Treasury Council Decision: Balancer TCL migration to AURA
- Unstake the current Badger/wbtc deposited on Balancer and restake it on AURA. This will earn BAL and AURA instead of just bal. Currently, the APY on the pool is projected at 85%.
Badger has deployed its first 30 BTC + corresponding Badger position and is bribing 3k Badger/week on Hidden hand.
Aura has launched recently and is now adding AURA rewards as yields on top of the current BAL rewards. It is now possible to deposit the TCL balancer tokens into aura for enhanced yields.
The Proposal is to move our TCL on Balancer into Aura.
This is a rather conservative move with the main goal of farming AURA in addition to BAL.
The projection is that by moving our TCL:
- The treasury will earn double the current APY it is earning on Balancer.
Metrics of Success:
- How long will the investment thesis take to play out?

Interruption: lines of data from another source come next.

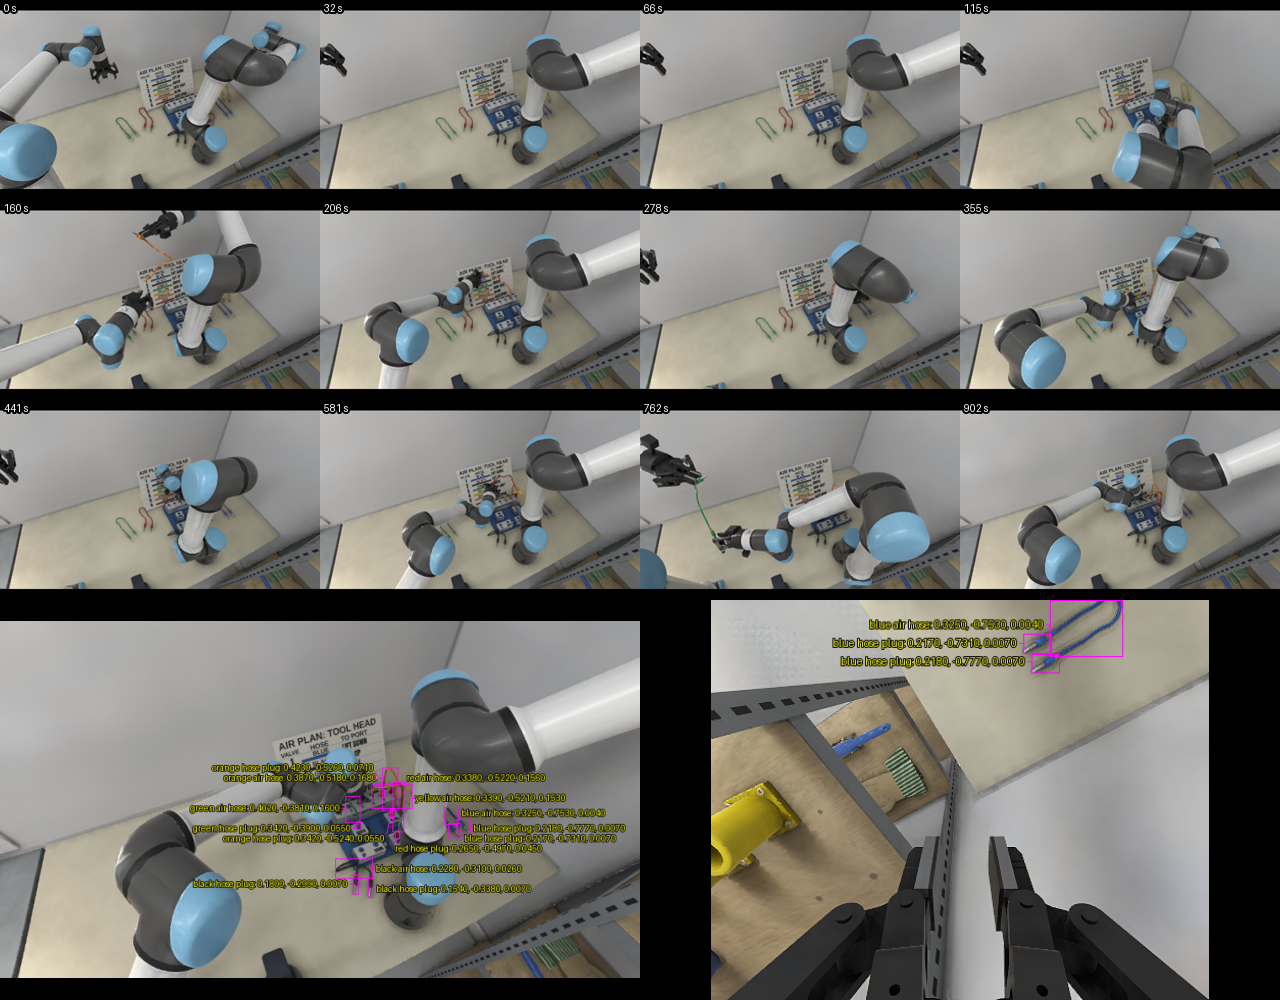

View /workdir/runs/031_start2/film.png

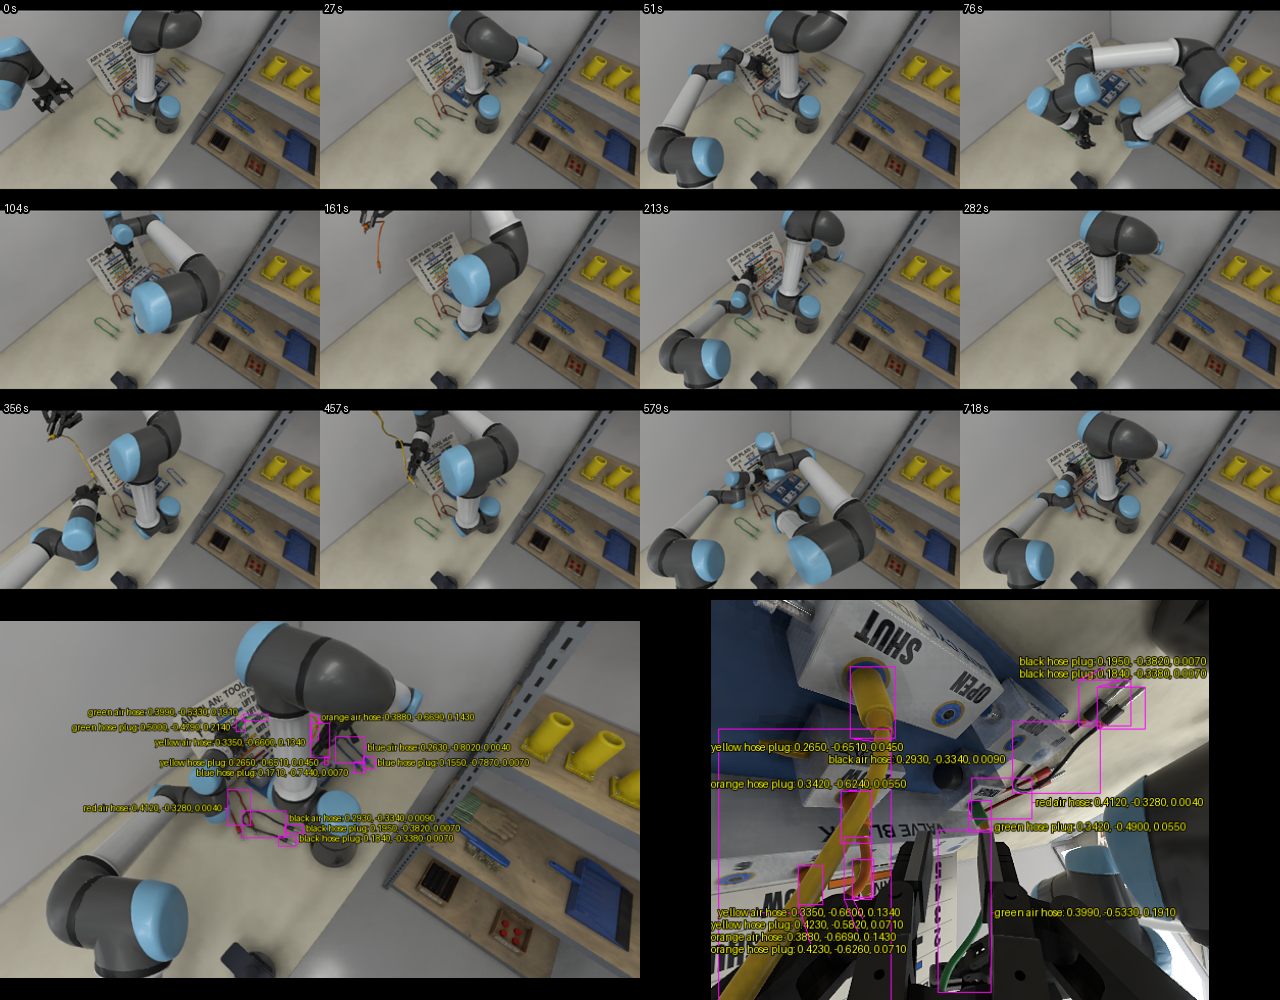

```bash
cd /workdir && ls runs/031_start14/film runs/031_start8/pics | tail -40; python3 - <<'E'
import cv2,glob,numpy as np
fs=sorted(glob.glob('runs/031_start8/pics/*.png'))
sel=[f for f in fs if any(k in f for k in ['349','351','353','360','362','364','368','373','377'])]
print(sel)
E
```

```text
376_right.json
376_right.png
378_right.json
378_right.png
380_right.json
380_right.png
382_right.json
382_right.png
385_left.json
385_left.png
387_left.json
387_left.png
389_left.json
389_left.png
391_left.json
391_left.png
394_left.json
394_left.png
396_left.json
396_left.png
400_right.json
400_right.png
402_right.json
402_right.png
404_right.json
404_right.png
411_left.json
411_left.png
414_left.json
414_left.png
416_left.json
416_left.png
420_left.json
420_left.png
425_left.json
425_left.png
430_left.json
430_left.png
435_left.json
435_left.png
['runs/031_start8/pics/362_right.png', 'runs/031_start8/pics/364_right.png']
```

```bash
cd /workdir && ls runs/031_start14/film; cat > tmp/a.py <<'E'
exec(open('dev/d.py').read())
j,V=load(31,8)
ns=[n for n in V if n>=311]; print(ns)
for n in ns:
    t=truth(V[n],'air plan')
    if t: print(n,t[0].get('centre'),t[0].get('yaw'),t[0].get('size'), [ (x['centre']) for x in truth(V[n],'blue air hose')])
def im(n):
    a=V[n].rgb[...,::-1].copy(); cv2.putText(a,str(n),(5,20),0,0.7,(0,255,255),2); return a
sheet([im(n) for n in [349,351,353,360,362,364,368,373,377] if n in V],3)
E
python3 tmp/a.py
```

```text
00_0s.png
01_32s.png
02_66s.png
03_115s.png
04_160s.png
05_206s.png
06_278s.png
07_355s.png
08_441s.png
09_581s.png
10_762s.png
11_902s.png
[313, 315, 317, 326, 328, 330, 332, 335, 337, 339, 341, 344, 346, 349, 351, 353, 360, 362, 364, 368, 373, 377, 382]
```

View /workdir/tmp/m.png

The treasury will yield BAL and AURA assets immediately.
- Will the treasury recoup funds or does an investment represent an outlay?
The treasury will be able to recoup the funds if needed (minus the IL which is smaller on 80/20 pools and should be well covered by the current rate of rewards).
What are the risks associated with each investment?
- Protocol risk (0 - 10)
Likelihood of a smart contract or a system of smart contracts (protocol) is exploited or funds are lost
5 - Aura is a new protocol but it is built ontop of Balancer, one of the oldest and well developed AMMs in DeFi. The Aura contracts have been audited and their community is trusted by many.
- Liquidity risk (0 - 10)
Liquidity risk refers to how easily an asset can be bought or sold in the market.
0- The TCL can be unstaked at any time.
- Market risk (0 - 10)
Market risk is the risk that arises from movements in stock prices, interest rates, exchange rates, and commodity prices. Metrics to consider : VaR, skew, sharpe.
2 - The Market risk isn’t particularly applicable here since this is a TCL position. The Market risk is the same whether deposited in Balancer or AURA
- Credit risk (0 - 10)
The risk of loss from the failure of a counterparty to make a promised payment, this should cover airdrops expected
0 - These are both base treasury assets
- Execution risk (0-10)
How long will it take to execute, how many signers on a Multisig or queue of things that must be signed first.
3 -The treasury multisig will need to sign to enter/exit these positions which at the moment could take up to 1 week. Rapid withdrawal from the position during some sort of black swan event would likely be possible, but no clear processes are in place to do so.